DevEx is an Accumulation of Small Things
Steve Jobs understood experience. He said, “Details matter, it’s worth waiting to get it right”. The corollary to this is that it is worth paying someone to get it right. I feel like in our world of hurry up and get it done we lose sight of this. If you think of DevEx as a cost center, you’re thinking of it wrong. It is a cost-reduction center. Less time spent on the stupid stuff.
We only have one life. We are born with nothing and all we leave behind are memories. Why would you want your developers to have anything other than the best possible experiece working for you?
I live to serve. I swore myself to a life of service at 17 years old. My field, my job, my title have changed many times over the course of my life, but that conviction, to serve, has remained my guiding star ever since.
We serve just like we eat the elephant: one little bit at a time. DevEx is an accumulation of small things:
- Do your developers have the best hardware reasonably possible?
- Do you actively remove obstacles from their path?
- Do you teach them and empower them to remove hurdles on their own?
- Do you pay them enough to take the issue of money off the table?
- Do you encourage their growth?
- Do you acknowledge that your place of business will probably not be the last stop on their career path and support them in achieving their next adventure?
- Do you make doing the work tolerable?
- Do you call out crazy making behavior of external entities that affect their work?
- In short do you make the work fun, fulfilling, and purposeful while actively removing or limiting detractors from the work experience?
One small thing I did today was figure out how to make Rancher Desktop launch on login. I use containers every day at work.
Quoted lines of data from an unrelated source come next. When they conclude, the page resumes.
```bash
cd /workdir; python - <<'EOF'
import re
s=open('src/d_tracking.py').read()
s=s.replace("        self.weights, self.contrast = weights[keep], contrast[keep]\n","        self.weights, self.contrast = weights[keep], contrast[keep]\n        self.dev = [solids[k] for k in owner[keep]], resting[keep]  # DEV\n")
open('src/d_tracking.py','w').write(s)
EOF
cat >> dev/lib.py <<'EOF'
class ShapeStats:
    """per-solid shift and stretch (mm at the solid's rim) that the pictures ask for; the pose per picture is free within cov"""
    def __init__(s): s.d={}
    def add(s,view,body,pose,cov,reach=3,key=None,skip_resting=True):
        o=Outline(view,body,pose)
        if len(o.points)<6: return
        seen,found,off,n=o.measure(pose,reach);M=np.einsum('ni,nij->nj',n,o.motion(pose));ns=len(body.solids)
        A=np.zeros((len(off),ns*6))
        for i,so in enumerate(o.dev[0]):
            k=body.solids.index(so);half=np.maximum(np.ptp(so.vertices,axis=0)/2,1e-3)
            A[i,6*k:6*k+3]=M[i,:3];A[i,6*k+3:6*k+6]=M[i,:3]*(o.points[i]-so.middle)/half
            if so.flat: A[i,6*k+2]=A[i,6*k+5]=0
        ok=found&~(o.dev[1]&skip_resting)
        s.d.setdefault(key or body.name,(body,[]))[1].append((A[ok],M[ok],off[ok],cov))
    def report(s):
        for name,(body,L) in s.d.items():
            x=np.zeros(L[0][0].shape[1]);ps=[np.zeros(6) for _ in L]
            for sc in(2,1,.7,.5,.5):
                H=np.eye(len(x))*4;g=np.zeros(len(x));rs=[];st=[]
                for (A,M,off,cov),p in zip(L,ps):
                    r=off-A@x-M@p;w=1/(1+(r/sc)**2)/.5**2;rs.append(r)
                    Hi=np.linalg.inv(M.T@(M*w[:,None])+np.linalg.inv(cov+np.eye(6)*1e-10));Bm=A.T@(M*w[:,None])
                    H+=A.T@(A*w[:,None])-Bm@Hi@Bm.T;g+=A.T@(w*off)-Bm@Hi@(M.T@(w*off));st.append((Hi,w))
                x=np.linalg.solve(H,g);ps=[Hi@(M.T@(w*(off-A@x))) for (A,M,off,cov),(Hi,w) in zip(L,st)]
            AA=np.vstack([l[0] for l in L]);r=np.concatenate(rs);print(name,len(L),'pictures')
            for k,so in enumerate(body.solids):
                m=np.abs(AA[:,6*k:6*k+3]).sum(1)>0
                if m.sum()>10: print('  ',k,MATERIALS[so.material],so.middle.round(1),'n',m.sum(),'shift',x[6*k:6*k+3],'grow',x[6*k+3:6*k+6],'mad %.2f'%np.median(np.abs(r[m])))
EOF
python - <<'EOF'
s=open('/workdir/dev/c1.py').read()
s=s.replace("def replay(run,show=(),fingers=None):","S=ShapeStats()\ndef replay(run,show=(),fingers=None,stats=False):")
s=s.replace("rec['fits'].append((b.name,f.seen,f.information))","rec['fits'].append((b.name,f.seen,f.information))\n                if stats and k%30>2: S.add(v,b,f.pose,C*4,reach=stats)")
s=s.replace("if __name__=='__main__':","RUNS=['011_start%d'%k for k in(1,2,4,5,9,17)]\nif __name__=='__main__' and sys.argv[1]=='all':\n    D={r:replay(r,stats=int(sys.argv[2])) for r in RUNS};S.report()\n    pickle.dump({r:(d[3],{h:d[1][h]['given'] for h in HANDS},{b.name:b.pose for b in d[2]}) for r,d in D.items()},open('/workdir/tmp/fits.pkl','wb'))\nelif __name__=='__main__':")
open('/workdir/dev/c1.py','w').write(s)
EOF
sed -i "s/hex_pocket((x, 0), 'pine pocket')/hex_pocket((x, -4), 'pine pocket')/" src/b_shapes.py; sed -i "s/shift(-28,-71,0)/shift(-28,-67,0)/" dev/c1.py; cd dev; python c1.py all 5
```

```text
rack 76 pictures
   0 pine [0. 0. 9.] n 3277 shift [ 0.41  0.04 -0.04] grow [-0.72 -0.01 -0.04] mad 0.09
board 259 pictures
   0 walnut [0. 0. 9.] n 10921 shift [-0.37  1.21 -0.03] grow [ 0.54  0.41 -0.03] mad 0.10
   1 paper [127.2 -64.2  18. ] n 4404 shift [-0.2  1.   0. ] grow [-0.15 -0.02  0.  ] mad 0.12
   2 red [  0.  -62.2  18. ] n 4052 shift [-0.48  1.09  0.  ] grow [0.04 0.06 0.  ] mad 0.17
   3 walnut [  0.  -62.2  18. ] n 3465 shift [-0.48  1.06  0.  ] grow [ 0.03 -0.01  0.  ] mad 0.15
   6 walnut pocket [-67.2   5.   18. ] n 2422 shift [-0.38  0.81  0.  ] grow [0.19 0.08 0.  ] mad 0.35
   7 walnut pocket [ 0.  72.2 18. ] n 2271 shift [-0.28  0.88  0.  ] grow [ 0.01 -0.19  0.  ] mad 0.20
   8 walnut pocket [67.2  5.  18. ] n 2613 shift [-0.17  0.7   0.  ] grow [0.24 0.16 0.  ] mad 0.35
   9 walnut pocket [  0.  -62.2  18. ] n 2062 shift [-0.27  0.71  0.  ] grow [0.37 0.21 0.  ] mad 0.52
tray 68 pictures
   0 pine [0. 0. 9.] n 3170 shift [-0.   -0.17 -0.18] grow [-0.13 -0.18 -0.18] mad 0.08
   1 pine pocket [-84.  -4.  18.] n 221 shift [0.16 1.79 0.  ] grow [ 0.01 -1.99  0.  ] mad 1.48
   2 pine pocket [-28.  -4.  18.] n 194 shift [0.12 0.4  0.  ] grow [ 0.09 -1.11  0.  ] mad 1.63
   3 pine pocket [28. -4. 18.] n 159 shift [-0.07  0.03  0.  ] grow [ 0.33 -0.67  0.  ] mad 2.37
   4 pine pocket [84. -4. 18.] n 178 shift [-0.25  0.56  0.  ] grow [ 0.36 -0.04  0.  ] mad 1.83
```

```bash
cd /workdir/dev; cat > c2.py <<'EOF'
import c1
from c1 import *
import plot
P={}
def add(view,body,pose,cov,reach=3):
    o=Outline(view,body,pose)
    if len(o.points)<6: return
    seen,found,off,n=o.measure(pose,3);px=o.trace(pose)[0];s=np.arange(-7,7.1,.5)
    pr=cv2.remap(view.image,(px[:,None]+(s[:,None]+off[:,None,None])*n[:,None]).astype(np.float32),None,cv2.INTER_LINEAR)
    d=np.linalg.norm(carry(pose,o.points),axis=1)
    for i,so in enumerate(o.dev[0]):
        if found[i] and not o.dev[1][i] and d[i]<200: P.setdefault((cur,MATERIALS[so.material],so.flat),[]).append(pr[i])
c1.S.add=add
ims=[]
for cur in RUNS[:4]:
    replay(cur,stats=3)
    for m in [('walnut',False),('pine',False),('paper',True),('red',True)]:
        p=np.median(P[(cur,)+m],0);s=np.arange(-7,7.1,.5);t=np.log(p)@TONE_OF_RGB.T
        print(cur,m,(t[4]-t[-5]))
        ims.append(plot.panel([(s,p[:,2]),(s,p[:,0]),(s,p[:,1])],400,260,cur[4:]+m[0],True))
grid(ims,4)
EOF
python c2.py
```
So it would be beneficial if Rancher Desktop ran on login for me.
This message is extremely irritating:

The fix is super simple on macOS (the approach is slightly different on newer OS version, but the concept is the same: you need to find “Login Items” under “System Preferences” and add Rancher to that list).
Open System Preferences. Then find Users and Groups.

Find Login Items.

Hit the “+” button. Browse to /Applications/Rancher Desktop. Select it, and the next time you log in to your Mac, Rancher Desktop will start up for you.
I posted the above approach on a team Slack channel, and almost immediately a coworker thanked me for doing so.
Removing a negative is always a positive. As stated in the Tao of Design and User Experience, “[T]he best experience is no experience.” Just like good software, a good developer experience is often about what you leave out of it.